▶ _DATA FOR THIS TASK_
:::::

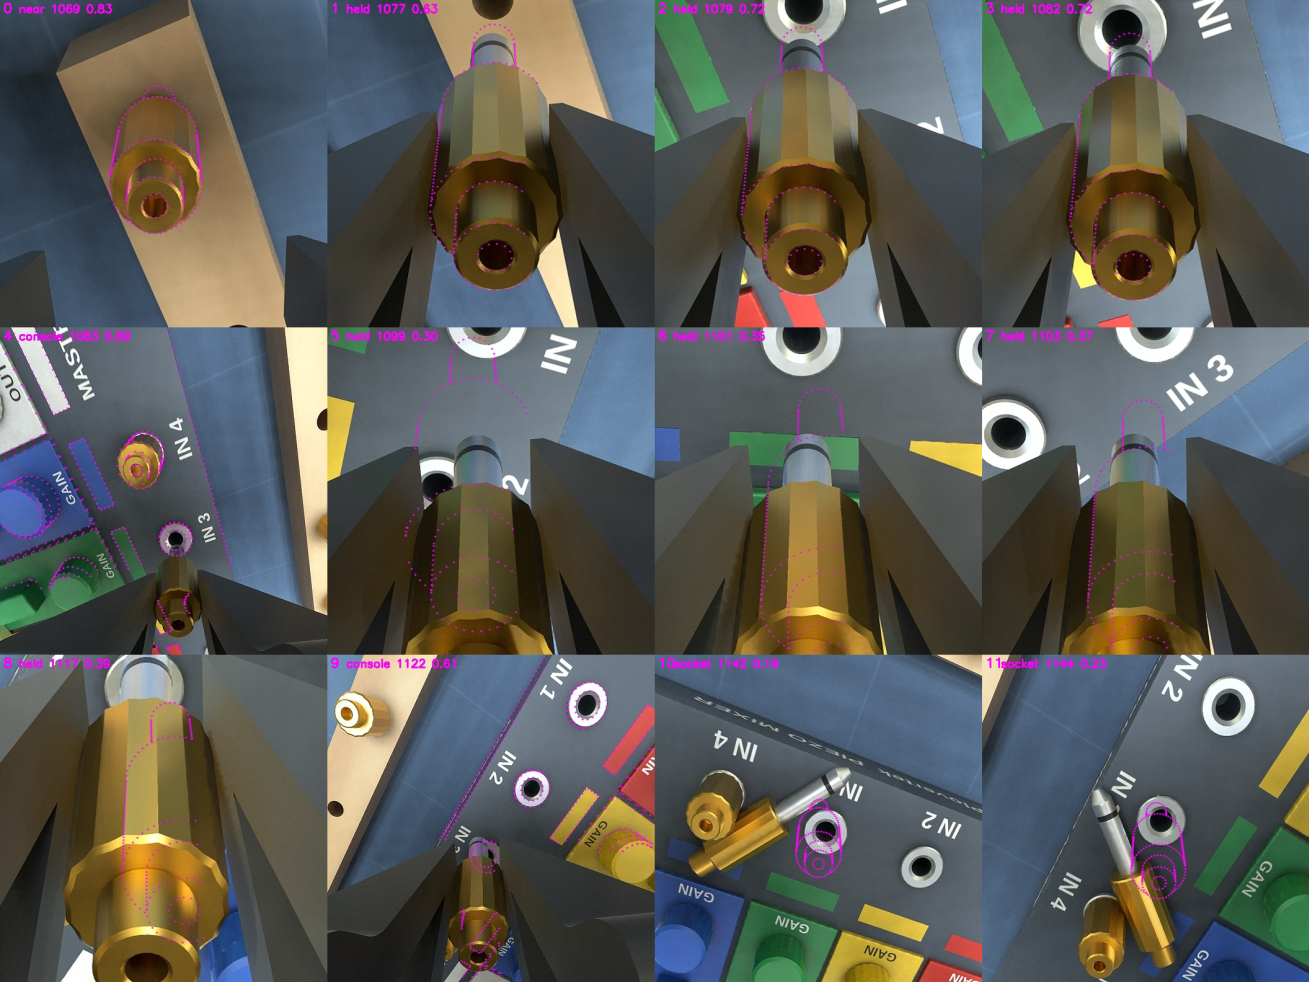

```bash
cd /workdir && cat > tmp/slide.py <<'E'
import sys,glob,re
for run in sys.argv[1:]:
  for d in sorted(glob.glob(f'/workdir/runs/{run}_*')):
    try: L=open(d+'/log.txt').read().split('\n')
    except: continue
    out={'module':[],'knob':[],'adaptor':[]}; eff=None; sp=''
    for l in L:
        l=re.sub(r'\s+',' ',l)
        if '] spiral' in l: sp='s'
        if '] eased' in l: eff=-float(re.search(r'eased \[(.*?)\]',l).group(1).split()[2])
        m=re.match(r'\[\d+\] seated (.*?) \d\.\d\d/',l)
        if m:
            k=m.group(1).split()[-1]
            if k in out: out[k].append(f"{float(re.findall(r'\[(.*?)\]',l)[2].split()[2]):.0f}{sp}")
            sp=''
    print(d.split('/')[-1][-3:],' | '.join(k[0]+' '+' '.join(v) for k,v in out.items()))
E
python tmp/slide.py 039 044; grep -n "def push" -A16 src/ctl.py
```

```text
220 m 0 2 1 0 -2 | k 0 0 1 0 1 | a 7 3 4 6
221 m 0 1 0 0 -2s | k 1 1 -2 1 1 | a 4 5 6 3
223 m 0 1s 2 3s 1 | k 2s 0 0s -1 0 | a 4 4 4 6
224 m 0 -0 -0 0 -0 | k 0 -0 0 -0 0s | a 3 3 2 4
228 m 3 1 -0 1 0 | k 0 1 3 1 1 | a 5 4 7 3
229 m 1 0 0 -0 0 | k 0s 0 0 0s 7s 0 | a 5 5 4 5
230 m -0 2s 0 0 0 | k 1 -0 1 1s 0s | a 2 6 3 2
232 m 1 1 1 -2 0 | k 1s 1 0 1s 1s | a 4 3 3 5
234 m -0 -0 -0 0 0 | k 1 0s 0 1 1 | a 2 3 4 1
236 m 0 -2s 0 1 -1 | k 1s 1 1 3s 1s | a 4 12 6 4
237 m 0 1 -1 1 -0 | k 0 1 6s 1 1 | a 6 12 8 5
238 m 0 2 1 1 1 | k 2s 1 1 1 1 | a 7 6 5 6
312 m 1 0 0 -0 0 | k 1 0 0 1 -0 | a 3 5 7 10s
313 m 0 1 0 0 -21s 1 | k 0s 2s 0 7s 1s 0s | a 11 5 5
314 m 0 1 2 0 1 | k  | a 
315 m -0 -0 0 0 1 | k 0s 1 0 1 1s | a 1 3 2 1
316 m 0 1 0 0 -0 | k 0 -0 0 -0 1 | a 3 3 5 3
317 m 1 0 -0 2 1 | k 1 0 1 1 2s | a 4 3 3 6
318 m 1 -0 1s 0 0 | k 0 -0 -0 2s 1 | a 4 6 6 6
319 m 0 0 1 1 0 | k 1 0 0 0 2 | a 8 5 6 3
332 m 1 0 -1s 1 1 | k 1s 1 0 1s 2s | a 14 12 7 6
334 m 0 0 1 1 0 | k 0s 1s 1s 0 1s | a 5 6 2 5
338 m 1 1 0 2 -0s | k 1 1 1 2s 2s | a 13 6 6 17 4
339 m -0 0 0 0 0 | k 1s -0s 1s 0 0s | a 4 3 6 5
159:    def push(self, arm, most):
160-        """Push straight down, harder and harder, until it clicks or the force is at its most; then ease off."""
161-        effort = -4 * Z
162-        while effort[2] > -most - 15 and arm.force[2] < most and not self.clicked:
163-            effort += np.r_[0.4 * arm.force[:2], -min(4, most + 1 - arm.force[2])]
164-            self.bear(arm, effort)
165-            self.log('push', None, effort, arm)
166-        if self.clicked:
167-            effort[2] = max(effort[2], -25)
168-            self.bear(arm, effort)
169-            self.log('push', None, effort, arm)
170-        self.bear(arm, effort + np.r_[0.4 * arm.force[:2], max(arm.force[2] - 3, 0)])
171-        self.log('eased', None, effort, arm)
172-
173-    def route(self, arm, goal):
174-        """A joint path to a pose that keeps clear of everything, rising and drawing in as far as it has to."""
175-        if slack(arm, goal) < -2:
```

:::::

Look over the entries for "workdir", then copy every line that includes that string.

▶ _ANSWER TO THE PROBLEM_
cd /workdir && cat > tmp/slide.py <<'E'
  for d in sorted(glob.glob(f'/workdir/runs/{run}_*')):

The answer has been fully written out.